Baca juga: Soal Larangan Mudik, Ganjar Minta Kepala Daerah Ingatkan Warganya
Sedangkan untuk tempat-tempat yang dipersiapkan untuk dilakukan penghalauan pemudik, akan dikoordinasikan dengan pihak kepolisian Kudus. Jika mengikuti imbauan Bupati Kudus HM Hartopo, dua tempat diproyeksikan untuk dilakukan penghalauan pemudik. Yakni di perbatasan Kudus-Pati dan perbatasan Kudus-Demak.

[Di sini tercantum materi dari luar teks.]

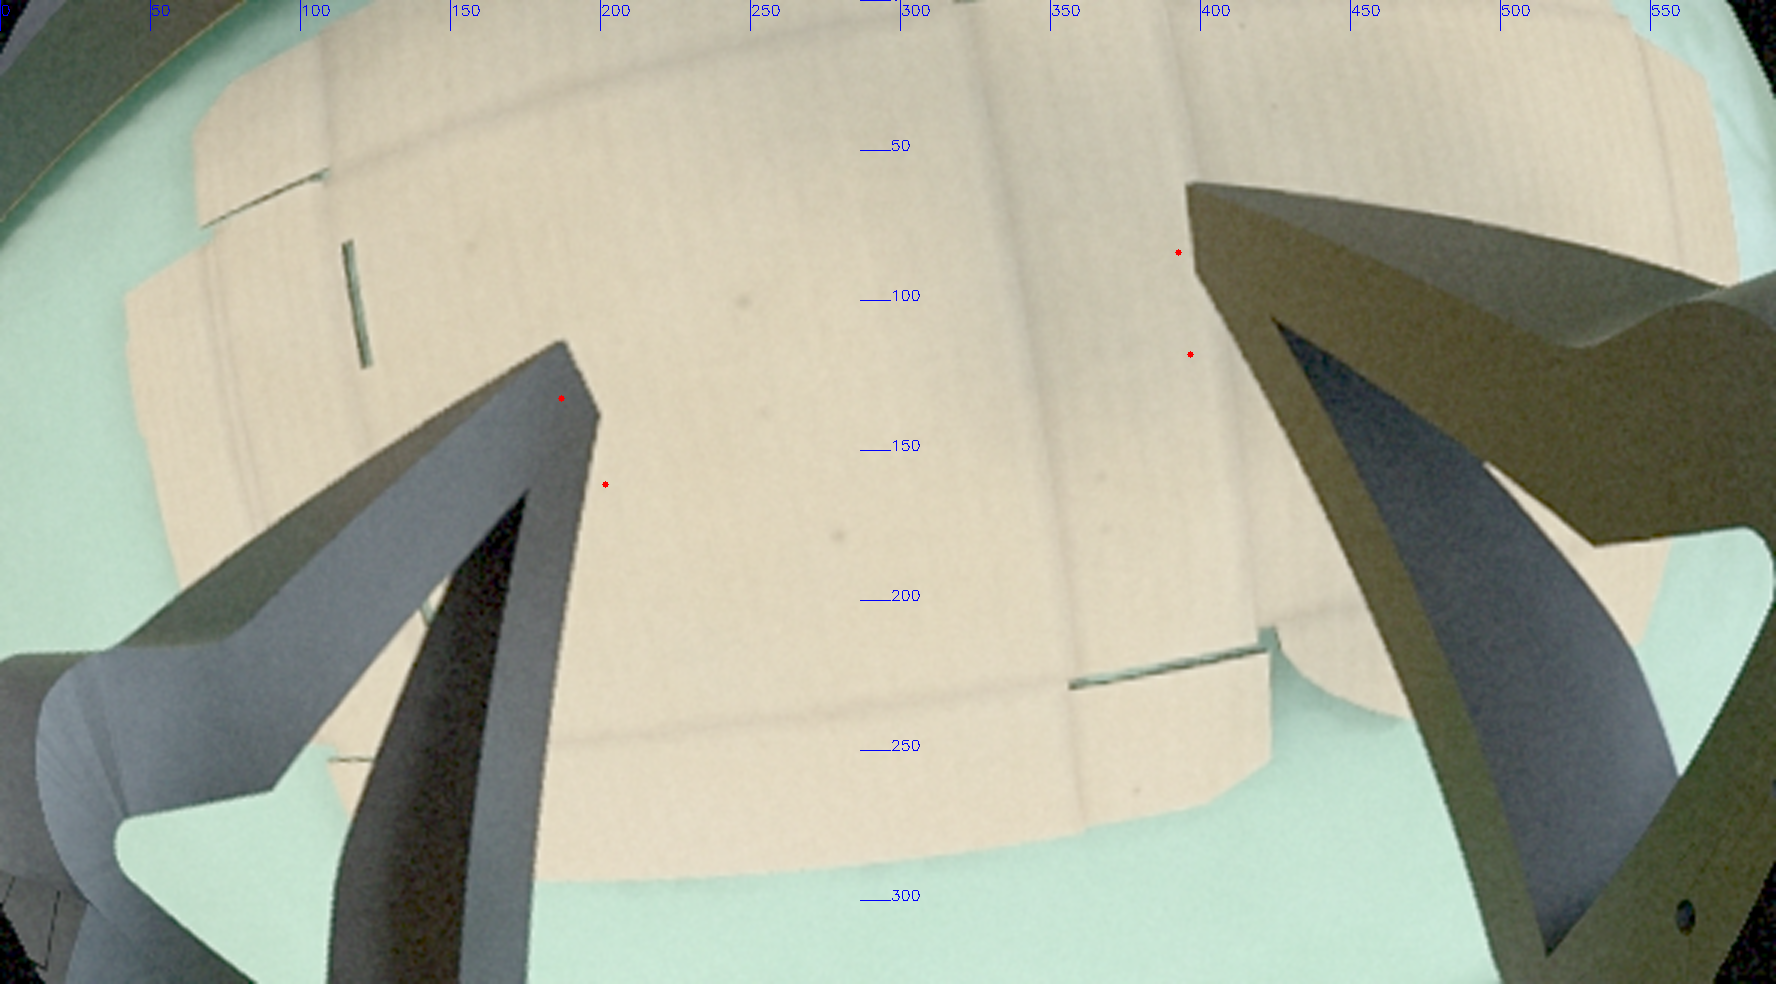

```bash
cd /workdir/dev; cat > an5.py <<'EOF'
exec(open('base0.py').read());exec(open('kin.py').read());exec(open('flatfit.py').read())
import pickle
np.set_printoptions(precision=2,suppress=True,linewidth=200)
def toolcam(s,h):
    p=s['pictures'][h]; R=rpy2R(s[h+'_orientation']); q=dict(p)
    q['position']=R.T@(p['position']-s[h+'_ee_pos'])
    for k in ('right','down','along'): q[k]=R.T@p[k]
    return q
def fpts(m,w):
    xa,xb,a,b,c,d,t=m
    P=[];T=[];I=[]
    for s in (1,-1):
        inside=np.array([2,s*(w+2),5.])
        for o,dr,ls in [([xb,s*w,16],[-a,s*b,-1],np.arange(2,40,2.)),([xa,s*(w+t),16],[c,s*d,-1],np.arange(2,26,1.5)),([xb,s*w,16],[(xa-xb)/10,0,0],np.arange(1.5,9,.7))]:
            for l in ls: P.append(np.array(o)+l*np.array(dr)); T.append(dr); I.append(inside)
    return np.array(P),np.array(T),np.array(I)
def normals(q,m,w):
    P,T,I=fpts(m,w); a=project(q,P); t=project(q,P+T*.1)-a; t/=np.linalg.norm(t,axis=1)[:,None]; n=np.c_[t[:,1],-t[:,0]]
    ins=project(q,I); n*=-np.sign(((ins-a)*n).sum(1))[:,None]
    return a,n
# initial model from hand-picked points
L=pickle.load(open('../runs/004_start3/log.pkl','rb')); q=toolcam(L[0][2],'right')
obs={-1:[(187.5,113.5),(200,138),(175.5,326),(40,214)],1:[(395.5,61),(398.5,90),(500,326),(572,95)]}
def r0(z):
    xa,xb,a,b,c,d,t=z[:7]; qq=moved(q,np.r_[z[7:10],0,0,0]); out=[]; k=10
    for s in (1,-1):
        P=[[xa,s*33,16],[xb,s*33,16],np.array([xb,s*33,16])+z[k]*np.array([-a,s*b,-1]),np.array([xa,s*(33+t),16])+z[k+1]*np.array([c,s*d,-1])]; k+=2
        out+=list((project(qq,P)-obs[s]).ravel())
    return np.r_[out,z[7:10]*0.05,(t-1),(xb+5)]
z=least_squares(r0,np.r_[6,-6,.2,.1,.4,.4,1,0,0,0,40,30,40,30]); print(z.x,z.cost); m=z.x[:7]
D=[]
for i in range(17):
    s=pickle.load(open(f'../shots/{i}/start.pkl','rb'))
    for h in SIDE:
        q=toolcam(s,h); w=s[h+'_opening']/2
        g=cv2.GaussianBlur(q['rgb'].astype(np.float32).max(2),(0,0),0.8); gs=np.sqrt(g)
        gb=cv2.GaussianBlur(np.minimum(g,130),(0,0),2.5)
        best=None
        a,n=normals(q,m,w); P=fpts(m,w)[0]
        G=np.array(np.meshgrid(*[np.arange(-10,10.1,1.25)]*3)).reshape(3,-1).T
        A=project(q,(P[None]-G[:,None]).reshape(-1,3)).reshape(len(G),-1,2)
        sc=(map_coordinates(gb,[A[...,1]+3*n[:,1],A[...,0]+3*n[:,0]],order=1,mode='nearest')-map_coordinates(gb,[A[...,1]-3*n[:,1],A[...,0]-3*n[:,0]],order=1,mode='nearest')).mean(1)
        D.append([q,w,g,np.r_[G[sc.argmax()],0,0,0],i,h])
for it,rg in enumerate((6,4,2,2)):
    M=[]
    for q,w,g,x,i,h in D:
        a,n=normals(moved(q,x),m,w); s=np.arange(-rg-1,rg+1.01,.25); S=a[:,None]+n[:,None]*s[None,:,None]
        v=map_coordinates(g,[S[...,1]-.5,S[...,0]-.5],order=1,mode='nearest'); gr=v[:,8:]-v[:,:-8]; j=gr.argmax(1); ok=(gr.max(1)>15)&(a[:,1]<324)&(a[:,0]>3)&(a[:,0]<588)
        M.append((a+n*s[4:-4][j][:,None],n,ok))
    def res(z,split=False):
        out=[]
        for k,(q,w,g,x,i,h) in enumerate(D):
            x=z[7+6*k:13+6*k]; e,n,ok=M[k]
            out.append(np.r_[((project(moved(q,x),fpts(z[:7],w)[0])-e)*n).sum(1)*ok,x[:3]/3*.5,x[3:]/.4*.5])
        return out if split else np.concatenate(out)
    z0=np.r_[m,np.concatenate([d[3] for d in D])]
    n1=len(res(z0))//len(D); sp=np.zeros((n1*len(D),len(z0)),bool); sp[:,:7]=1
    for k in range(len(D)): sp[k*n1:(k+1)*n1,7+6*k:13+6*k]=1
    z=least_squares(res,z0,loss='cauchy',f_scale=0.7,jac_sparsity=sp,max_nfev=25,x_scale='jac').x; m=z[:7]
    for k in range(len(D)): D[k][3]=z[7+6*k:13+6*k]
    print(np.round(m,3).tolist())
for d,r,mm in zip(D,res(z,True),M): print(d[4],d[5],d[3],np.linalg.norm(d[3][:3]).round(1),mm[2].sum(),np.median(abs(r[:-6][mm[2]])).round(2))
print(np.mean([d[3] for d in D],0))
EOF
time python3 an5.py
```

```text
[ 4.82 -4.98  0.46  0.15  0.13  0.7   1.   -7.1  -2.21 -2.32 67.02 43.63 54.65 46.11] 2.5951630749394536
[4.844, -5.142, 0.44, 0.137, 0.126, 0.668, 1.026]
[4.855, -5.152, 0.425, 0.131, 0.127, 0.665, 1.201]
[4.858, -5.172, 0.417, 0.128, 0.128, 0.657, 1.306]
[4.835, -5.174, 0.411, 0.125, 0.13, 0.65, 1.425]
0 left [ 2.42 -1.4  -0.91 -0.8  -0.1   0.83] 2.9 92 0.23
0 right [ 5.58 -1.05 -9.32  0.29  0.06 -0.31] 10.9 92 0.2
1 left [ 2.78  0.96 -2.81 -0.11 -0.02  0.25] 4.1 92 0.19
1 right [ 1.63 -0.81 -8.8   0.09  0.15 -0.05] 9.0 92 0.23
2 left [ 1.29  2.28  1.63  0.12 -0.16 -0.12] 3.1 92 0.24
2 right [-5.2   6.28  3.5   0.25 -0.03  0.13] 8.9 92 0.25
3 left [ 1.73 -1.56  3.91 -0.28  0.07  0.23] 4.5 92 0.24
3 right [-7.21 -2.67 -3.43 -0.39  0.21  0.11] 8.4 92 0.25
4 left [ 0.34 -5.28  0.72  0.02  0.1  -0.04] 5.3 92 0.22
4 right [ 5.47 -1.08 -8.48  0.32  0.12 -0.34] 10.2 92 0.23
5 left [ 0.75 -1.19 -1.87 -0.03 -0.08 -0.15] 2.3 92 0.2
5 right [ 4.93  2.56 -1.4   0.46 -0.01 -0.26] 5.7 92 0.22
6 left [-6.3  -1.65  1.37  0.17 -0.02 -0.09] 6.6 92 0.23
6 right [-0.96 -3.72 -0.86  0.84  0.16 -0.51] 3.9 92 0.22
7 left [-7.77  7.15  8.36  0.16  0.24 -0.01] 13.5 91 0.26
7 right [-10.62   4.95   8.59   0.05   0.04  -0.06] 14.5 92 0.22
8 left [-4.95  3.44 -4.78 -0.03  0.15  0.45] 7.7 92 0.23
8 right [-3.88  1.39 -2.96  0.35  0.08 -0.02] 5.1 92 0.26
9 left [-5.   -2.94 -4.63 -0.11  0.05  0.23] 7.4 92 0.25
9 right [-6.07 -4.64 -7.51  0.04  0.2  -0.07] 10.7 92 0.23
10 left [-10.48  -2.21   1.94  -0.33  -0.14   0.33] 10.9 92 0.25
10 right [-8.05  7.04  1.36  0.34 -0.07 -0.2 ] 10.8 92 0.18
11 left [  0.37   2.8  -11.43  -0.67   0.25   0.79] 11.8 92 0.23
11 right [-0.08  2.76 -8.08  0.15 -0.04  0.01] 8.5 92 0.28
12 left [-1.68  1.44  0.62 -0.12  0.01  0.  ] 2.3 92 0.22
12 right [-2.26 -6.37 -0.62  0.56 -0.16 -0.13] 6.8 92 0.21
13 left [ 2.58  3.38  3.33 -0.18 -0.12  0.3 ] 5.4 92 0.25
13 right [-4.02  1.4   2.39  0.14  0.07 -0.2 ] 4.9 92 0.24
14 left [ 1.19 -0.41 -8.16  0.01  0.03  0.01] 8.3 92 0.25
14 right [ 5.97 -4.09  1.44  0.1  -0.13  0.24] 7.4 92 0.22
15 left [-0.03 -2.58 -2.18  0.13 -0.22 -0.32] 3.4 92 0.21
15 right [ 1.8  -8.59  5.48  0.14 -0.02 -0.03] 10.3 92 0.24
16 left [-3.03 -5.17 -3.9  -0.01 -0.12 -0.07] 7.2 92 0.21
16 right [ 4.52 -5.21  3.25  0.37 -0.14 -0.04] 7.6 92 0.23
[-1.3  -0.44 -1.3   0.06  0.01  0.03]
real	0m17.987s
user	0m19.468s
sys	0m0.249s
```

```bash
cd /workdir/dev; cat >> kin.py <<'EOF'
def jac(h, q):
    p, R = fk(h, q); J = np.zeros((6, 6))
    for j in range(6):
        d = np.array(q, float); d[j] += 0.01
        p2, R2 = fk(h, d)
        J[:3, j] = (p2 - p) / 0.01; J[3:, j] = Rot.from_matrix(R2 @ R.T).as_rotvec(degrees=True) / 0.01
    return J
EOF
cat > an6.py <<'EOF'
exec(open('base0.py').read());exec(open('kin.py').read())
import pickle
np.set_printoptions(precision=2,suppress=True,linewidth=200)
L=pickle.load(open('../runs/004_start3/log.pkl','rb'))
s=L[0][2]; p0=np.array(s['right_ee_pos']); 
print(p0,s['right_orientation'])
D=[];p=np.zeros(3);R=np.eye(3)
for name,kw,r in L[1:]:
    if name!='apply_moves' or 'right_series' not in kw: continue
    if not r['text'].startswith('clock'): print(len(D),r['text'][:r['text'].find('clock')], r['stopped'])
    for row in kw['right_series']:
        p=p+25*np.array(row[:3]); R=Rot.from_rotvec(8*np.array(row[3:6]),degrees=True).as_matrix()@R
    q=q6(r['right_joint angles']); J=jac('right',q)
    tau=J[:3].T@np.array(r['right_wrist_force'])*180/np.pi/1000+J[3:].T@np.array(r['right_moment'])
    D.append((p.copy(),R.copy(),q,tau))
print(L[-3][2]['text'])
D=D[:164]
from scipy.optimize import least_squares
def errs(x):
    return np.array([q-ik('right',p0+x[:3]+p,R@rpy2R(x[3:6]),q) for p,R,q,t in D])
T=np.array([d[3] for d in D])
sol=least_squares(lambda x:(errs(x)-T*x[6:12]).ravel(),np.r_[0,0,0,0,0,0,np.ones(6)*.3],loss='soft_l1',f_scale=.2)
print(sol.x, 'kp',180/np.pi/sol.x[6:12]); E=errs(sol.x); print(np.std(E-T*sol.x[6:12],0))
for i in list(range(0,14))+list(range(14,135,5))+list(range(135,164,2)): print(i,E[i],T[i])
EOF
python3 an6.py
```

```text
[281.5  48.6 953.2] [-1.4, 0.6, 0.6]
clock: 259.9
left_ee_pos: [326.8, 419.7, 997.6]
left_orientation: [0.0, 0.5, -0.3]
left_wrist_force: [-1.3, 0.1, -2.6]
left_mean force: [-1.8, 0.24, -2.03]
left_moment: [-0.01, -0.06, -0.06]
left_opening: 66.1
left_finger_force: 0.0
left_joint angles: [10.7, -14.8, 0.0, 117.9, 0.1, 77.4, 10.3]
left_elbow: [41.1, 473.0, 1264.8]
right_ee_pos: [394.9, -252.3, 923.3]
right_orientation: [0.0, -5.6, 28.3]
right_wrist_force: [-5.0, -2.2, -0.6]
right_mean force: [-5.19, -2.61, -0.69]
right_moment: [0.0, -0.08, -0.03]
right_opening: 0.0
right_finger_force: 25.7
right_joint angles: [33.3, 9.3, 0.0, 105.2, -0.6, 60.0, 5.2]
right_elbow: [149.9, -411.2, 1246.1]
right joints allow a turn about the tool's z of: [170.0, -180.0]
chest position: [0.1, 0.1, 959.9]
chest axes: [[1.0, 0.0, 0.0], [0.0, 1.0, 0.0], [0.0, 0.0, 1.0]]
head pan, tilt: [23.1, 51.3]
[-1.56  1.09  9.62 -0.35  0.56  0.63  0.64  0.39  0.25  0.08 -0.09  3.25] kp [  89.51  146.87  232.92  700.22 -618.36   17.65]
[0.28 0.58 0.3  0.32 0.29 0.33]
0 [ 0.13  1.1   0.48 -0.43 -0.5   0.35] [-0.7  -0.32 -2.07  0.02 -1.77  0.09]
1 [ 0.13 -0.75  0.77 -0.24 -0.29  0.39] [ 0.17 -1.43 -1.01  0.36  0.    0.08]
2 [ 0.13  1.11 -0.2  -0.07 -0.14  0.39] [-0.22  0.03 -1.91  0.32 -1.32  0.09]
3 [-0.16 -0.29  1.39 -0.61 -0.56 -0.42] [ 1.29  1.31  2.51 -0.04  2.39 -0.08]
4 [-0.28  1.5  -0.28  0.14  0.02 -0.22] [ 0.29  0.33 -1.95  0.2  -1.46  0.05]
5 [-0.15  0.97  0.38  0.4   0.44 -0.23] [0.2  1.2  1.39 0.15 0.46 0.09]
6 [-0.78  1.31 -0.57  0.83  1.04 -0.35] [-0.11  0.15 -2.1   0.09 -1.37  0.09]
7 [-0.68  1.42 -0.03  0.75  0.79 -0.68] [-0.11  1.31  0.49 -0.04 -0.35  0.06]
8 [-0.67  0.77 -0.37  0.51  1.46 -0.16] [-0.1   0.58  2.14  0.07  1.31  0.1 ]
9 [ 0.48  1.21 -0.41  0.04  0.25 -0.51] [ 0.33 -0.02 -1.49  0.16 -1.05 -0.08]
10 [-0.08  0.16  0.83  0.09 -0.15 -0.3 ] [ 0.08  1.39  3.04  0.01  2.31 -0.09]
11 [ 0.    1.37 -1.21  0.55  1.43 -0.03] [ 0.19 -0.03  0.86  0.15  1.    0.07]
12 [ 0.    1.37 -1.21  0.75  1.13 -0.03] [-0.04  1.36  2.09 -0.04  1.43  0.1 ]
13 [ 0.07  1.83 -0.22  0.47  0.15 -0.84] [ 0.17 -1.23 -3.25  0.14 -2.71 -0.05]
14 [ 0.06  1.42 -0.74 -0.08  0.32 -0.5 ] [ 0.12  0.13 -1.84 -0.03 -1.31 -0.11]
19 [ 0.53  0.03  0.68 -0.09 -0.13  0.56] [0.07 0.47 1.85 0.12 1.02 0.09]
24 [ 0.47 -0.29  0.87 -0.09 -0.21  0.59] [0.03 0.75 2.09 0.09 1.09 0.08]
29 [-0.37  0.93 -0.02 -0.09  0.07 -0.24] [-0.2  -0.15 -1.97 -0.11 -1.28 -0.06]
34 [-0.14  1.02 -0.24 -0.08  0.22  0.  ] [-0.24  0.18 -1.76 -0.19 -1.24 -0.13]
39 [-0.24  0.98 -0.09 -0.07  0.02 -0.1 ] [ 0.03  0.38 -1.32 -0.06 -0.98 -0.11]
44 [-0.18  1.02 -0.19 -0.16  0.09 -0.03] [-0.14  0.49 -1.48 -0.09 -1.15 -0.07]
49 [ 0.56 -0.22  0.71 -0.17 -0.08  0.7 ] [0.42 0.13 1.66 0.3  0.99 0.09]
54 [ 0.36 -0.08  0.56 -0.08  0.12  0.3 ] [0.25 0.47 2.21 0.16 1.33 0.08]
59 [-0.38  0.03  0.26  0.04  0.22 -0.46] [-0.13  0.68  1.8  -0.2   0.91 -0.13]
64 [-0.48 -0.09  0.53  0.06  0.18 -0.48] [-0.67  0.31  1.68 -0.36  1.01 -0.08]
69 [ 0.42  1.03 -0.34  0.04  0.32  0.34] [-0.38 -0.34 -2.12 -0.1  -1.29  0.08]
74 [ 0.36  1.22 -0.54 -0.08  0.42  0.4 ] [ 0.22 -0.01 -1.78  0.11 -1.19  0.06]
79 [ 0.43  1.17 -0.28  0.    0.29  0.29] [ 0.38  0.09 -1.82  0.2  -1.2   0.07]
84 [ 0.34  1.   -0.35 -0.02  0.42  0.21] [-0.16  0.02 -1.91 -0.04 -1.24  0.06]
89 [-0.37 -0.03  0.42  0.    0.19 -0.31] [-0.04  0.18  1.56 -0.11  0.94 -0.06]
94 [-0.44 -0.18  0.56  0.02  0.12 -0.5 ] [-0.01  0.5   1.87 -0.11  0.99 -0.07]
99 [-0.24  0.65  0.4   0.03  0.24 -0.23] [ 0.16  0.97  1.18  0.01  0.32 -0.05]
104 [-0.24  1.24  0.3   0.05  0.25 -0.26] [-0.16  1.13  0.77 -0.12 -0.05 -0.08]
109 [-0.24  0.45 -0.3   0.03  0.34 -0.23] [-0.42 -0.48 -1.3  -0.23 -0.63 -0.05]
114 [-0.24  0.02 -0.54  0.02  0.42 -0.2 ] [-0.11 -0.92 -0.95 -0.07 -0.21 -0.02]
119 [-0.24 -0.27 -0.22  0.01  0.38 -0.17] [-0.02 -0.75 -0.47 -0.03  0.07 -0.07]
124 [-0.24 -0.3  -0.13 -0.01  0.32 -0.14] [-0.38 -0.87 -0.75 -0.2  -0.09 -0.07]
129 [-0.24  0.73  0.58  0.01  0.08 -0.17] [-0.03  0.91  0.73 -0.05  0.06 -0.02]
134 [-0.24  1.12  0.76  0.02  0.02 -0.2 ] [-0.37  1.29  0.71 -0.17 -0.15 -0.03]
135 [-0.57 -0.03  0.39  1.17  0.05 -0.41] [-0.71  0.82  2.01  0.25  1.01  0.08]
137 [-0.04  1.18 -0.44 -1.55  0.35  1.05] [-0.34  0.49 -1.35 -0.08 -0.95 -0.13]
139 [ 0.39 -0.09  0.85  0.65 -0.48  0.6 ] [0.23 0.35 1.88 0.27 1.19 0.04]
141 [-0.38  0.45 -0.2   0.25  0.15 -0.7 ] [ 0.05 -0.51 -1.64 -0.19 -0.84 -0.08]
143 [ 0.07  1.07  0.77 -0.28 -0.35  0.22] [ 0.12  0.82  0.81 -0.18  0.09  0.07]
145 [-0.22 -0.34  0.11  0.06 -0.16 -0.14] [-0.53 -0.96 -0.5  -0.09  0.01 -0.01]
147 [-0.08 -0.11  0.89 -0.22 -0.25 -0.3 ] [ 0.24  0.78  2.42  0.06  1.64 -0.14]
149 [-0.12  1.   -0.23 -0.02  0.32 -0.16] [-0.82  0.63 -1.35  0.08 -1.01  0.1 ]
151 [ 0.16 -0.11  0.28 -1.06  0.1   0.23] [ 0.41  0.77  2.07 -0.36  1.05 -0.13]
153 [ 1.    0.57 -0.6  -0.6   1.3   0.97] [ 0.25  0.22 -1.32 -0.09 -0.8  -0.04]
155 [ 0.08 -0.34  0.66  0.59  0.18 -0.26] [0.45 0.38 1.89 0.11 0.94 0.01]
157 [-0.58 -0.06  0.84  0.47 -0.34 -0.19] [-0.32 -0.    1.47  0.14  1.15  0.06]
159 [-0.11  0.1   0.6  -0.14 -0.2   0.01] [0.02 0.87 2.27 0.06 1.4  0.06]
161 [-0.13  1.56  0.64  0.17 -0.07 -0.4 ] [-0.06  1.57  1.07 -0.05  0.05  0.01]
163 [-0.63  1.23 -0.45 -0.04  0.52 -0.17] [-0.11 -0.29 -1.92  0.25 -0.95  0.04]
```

“Bus nanti kalau nekad mudik, kami suruh untuk kembali. Kecuali mereka yang menjalankan tugas, seperti PNS, Polri, TNI, tenaga medis, itu boleh. Dengan tujuan untuk perjalanan dinas,” papar Putut.
Pantauan Putut hingga hari ke delapan Ramadan, kedatangan pemudik di Terminal Tipe A Jati Kudus masih landai. Belum begitu banyak pemudik dari luar kota yang datang ke Kabupaten Kudus.
“Terminal Jati masih terlihat landai. Belum begitu banyak, masih biasa. Kudus sendiri masih adem-adem aja,” imbuhnya.
Baca juga: Pengusaha Bus Minta Pemerintah Cabut Kebijakan Larangan Mudik Lebaran
Sebagai persiapan kedatangan pemudik, kemarin Dishub bersama Dinas Kesehatan Kabupaten (DKK) Kudus telah melakukan tracking kepada mereka yang datang dari luar kota. Ada sembilan orang yang dites rapid antigen. Kasi Surveilans Imunisasi DKK Kudus Aniq Fuad menjelaskan, dari sembilan orang yang tes ternyata ada satu yang reaktif.
“Yang reaktif itu dari luar kota. Jadi selanjutnya kami koordinasikan dan kami serahkan kepada dinas kesehatan orang tersebut,” tutupnya.